The following memories are all from before I was five; I know this for sure because they all took place in the house we moved away from when I was five years old.


... having relatives from the U.S. visit on a summer day when my older brother and I were recovering from the mumps. We were well enough to be up and around and playing hide and seek by the time our company came, although my neck still felt sore. I hope we didn't pass on our ick to our cousin. Another brief memory from that day was that we had more people than chairs at meal time, so we used the piano bench as a seat for several people along one side of the table. For some reason, that made a big impression on me.

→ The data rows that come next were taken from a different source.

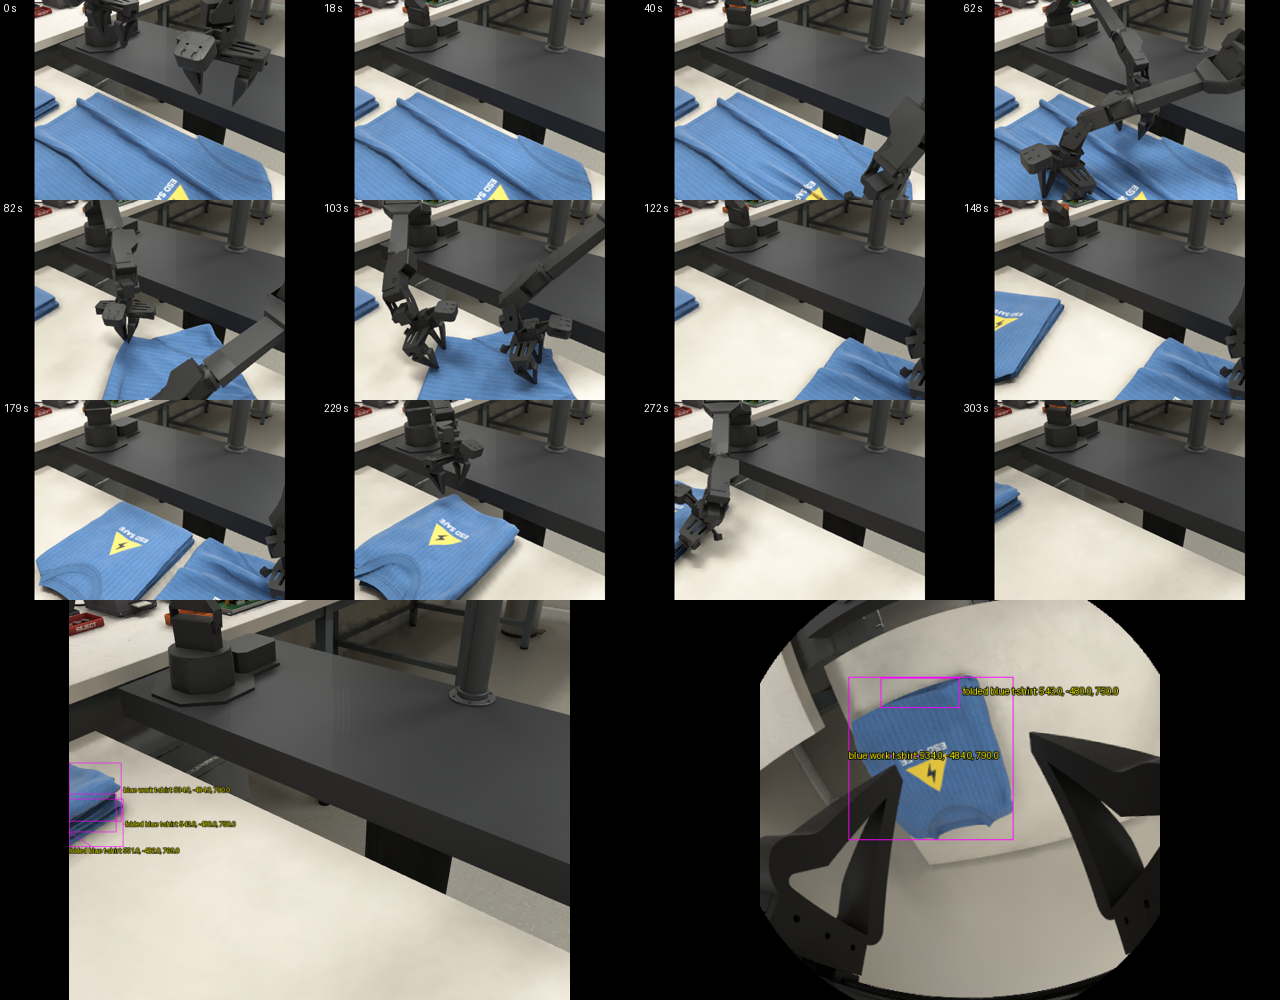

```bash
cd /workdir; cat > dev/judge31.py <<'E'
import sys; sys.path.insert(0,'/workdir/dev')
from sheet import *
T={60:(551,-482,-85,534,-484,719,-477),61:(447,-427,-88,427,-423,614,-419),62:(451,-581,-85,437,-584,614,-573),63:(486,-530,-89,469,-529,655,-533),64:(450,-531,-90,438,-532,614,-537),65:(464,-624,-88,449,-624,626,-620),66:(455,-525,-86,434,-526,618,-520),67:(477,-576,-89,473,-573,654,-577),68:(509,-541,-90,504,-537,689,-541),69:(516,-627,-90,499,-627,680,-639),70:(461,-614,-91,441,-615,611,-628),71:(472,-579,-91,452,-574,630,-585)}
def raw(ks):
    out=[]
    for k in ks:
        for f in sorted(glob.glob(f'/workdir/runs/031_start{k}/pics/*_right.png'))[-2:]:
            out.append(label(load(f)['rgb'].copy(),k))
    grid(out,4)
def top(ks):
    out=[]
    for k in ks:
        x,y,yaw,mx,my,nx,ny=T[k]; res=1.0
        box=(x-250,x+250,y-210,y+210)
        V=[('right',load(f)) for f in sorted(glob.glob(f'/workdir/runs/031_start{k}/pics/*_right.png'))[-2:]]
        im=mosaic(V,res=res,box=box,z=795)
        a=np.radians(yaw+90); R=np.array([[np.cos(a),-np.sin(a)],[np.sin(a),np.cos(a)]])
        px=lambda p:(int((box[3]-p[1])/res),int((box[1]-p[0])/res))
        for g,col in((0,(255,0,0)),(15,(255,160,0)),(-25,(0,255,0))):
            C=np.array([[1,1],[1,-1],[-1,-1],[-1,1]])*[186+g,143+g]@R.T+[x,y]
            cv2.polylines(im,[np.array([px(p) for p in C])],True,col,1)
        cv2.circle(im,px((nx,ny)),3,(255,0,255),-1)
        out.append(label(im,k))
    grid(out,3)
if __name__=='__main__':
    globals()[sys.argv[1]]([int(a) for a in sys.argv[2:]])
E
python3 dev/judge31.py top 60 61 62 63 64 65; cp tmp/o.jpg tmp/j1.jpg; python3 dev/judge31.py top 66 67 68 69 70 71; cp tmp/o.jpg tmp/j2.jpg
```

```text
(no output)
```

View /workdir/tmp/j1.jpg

... the aftermath of a fall from a rocking chair, during which I bit my tongue deeply. I don't remember the fall, the blood, or the pain but if you want the details my mother can still provide a full description. No stitches; the mouth heals quickly. The only memory I actually have is from the next morning, when my father carried me downstairs and my mother gave me a glass of orange juice - which stung my tongue and I couldn't drink more than a mouthful. I had a horizontal scar on my tongue for many years; there is still a small line there. Unless that's just a normal line - I don't know - is it normal to have an indentation going from side to side on the surface of your tongue? Why are we not taught these critical things in health class? All I know is that it has never stopped me from talking - which some people think is a pity.

... crying as the television set which had been lent to us for awhile was taken away again. I hid my head under one of the couch cushions to have a proper boo-hoo. We didn't have a TV again until I was about 10 years old. In retrospect, I'm glad of that. I had to use my imagination a lot, and I read and read and read, which is a good basis for later learning.

... seeing my brother cry when he came home from school to the news that our elderly, deaf dog had been struck and killed by a car while trotting beside the road ... strangely, I did not feel any sadness myself that I can recall. But I remember my brother retreating behind a large chair to cry and getting mad at me for following him and not leaving him alone. I don't think empathy had kicked in yet.

... playing the piano, a simple tune - probably Twinkle, Twinkle, Little Star. I had a little music book with numbered notes. My daytime babysitter was very patient with me, I'm told. Just imagine if you had to listen to the same tune over and over and over. You'd have to be a saint.

... visiting the house we would move into when I was five. The family living there had a disabled adult daughter, and she was playing with some sort of large machine. I remember thinking that when we moved in I'd be able to see it closer and figure out what it was - that was before I realized that moving means taking all your stuff with you, and that goes for the people who are vacating the house, too!

... going to school with my mother for a day. She taught in a one-room school with grades from primary to senior. I can remember sitting and doing something to keep busy (colouring? hah - probably not, I never liked to colour ... looking at books? more likely) while she taught. At lunch time the older girls took me outside to have a picnic; they were superbly kind and mothering and I wanted for nothing. It was a beautiful warm-but-not-hot day, so it was probably in June, close to the end of the school year.

How about you? What are your earliest memories? How old do you estimate you were? Anything else to add? I'd love to hear about it. It's an endlessly fascinating topic for me.


I was between 12 and 18 months in this photo. Too young to remember a blessed thing, apparently. Somehow I don't have any "age 4-5" photos of myself. I haven't grown much, and I still squint in the sunlight. Also? I've figured out how to post things without a scanner - by taking a photo! It's a photo of a photo, folks.